Coverage of and commentary on the constitutionality of the Affordable Care Act (ACA) continue. In the New York Review of Books, Ronald Dworkin argues that if the Court holds the ACA’s individual mandate unconstitutional, “we would have to accept that our eighteenth-century constitution is not the enduring marvel of statesmanship we suppose but an anachronistic, crippling burden we cannot escape.” Mike Sacks of the Huffington Post reports on a recent column in The New Republic (discussed in yesterday’s round-up as well) by conservative legal scholar Henry Paul Monaghan; Sacks describes the column as “read[ing] like a direct appeal to Justice Anthony Kennedy” to vote to uphold the ACA. Also at the Huffington Post, Charles Kolb uses the broccoli metaphor, which became a common line of attack for ACA critics during the public debate over the constitutionality of the bill, to argue that the health insurance mandate is within Congress’s power.
Finally, the federal government has filed a petition for certiorari in the indecency case arising out of Janet Jackson’s “wardrobe malfunction” during her halftime performance at the Super Bowl in 2004. The government asks the Court to hold the petition pending its decision in FCC v. Fox, which was argued in January of this year. Hayley Tsukayama of the Washington Post’s PostTech blog, Houston Mitchell of the Los Angeles Times, and the Huffington Post all have coverage.
- At this blog, Ronald Mann analyzes Tuesday’s opinion in Caraco Pharmaceutical Laboratories v. Novo Nordisk; NPR’s Yuki Noguchi also has coverage.
- Also at SCOTUSblog, Sam Wieczorek reports on Monday’s arguments in Christopher v. SmithKline Beecham Corp.
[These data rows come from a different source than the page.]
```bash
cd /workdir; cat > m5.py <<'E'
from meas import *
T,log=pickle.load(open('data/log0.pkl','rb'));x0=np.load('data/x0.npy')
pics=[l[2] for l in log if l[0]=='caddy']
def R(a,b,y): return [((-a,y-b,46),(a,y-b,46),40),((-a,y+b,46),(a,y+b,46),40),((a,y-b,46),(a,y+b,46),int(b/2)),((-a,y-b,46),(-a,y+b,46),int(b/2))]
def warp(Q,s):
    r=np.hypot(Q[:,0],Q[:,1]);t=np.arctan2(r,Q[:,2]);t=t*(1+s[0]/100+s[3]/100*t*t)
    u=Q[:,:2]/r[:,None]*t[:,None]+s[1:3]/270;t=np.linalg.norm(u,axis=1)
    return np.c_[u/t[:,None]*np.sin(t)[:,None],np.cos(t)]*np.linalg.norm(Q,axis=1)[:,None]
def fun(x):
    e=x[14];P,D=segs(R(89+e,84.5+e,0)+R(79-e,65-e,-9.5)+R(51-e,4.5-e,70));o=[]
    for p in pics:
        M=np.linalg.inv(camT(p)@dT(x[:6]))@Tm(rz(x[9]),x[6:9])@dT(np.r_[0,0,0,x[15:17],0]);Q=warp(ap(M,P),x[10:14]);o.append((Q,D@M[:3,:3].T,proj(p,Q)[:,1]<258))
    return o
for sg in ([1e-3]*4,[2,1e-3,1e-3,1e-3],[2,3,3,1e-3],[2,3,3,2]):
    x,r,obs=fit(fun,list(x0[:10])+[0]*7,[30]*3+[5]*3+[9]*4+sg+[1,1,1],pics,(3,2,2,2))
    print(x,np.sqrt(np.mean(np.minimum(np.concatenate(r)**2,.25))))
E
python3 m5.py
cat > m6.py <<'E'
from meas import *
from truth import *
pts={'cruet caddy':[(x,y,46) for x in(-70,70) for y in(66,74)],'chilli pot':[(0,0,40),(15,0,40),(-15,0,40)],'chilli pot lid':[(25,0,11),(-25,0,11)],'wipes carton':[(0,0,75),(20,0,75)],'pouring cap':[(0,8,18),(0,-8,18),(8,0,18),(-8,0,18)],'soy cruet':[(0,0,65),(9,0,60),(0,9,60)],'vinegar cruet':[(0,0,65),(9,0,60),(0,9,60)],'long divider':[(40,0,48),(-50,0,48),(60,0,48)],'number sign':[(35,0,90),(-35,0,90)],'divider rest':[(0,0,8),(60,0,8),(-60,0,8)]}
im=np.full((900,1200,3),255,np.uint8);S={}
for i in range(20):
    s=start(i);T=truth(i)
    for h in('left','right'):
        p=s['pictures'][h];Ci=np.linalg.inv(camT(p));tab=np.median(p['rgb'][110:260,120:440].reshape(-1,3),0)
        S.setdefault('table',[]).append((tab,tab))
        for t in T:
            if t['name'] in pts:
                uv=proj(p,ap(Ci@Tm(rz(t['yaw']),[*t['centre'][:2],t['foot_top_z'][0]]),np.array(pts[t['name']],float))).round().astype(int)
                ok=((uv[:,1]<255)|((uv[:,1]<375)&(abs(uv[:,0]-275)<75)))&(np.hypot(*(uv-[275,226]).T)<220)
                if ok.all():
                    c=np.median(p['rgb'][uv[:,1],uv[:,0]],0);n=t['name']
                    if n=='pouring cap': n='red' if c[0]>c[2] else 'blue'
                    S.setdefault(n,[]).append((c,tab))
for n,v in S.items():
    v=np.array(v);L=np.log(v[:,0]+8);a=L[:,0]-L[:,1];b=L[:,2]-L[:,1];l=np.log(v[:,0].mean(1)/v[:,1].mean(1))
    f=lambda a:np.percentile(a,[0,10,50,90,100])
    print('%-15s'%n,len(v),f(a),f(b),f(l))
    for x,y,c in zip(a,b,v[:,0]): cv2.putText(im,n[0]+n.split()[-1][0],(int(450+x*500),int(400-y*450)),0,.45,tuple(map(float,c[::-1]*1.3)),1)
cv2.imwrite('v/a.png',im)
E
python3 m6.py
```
- John Elwood discusses Monday’s relist in Harmon v. Kimmel, the challenge to New York City’s rent control laws, in his “Relist watch” for this blog and at the Volokh Conspiracy.
- Chris Cillizza of The Fix blog at the Washington Post discusses a 2010 poll indicating that fifty-three percent of Americans do not know the name of the Chief Justice; those numbers, he suggests, “prove . . . that analysis about how what the Court does — whether it’s what they have already done on Citizens United or what they might do with the Affordable Care Act — will impact the political landscape amounts to something close to a guessing game.”
- At the ABA Journal, Erwin Chemerinsky previews next Wednesday’s argument in Arizona v. United States.
- In an op-ed for the Chicago Tribune, former Speaker of the House Nancy Pelosi argues that because House Republicans have been hostile to judicial review, “it is difficult to fathom the newfound enthusiasm of some extremists in the GOP for Supreme Court action in the current health reform case.”
- The Associated Press (via the Biloxi Sun-Herald) reports that the Court denied a petition for certiorari filed by a former death-row inmate seeking to be resentenced to life with the possibility of parole.
- The Baton Rouge Advocate reports that the Louisiana Citizens Property Insurance Corp. filed a petition for certiorari seeking review of an award of over one hundred million dollars to policyholders for its slow response to claims following Hurricanes Katrina and Rita.